How to find your bottleneck? In general, that is called profiling. There are specialized tools, for example, VisualVM is a free tool for Java that can be used as a profiler. Another even simpler, but often very effective first approach is to run your program and take some random thread dumps. If you have an obvious bottleneck, it is likely that you will see it in the stack trace.

The technique is often called poor man's profiler, but I found it very effective (see this answer for more details). In addition, you can also apply it safely in production, so it is a neat trick when you have to optimize code that you cannot run on your local machine.

IDE's (like Eclipse or IntelliJ) have support to take Thread dumps but you can also trigger it directly from the command line if you know the process id:

 kill -3 JAVA_PID

The program (or the JVM that runs it) will then print the current stack trace of all current threads.
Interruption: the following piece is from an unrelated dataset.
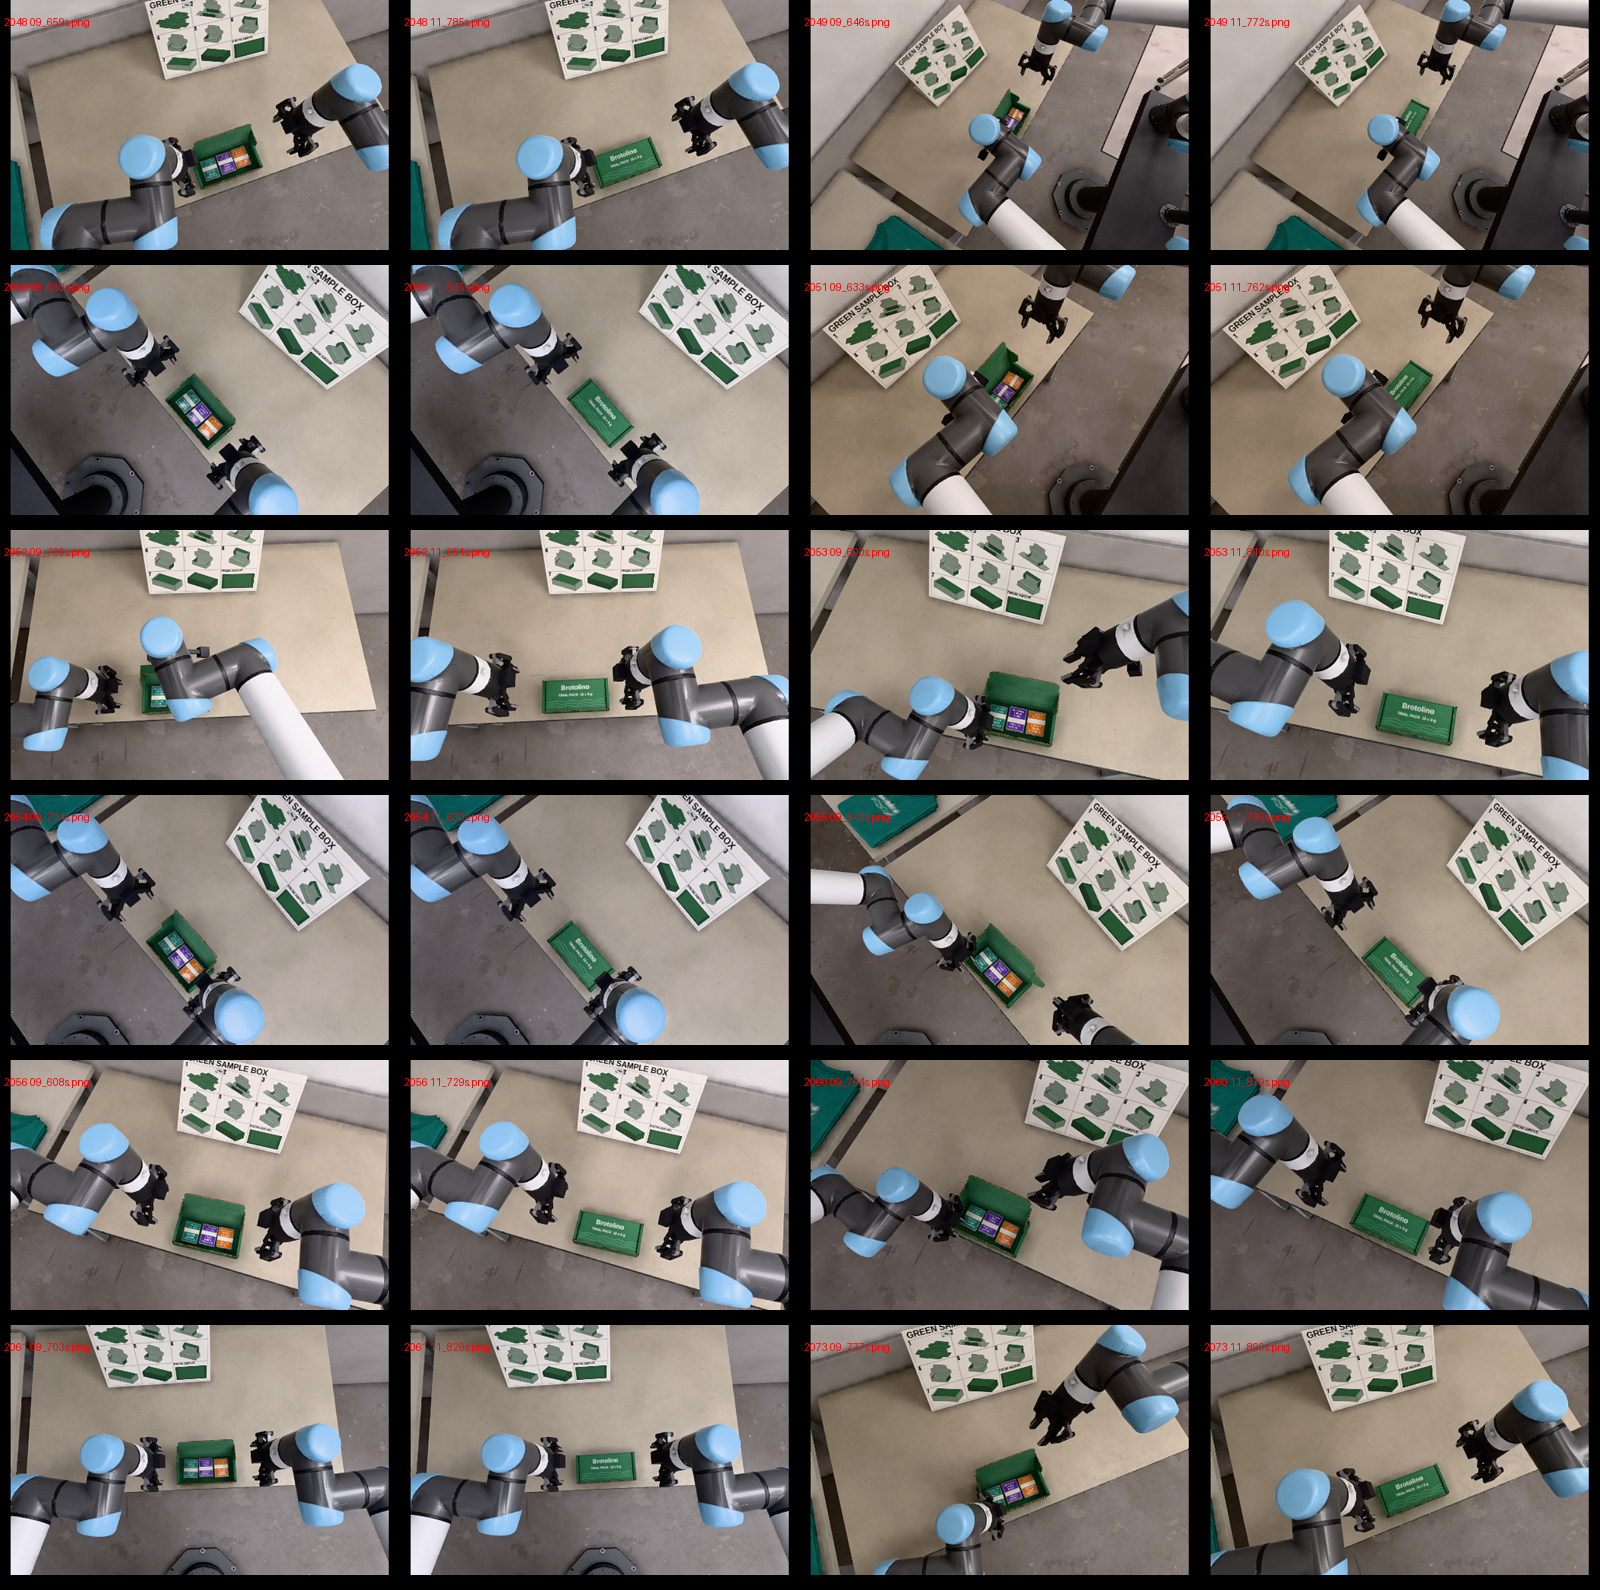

If you repeat that a couple of times, you should get an idea where your program is spending most of its time.

You can also compare it with your sequential version. Maybe you notice some pattern that explains the overhead of the parallel version.

I hope that helped a bit to get started.

Answer 2

I fixed the issue, and I finally understand why it didn't work.

By doing some debugging using VisualVM I noticed that all threads but one were blocked at all time. My initial workaround was to duplicate the Scene object that was passed to every thread. It solved the issue but it wasn't elegant and it didn't make sense to me. It turns out the real solution is much simpler.

I was using Vector<> as a container for the geometry in my scene class. Vector<> is a synchronized container that doesn't allow multiple threads to access it at the same time. By placing all the objects in the scene in an ArrayList<> instead, I get much cleaner code, less memory usage, and better performance.

VisualVM was critical for finding the blocking, and I thank Philipp Claßen for the advice since I would have never resolved this otherwise.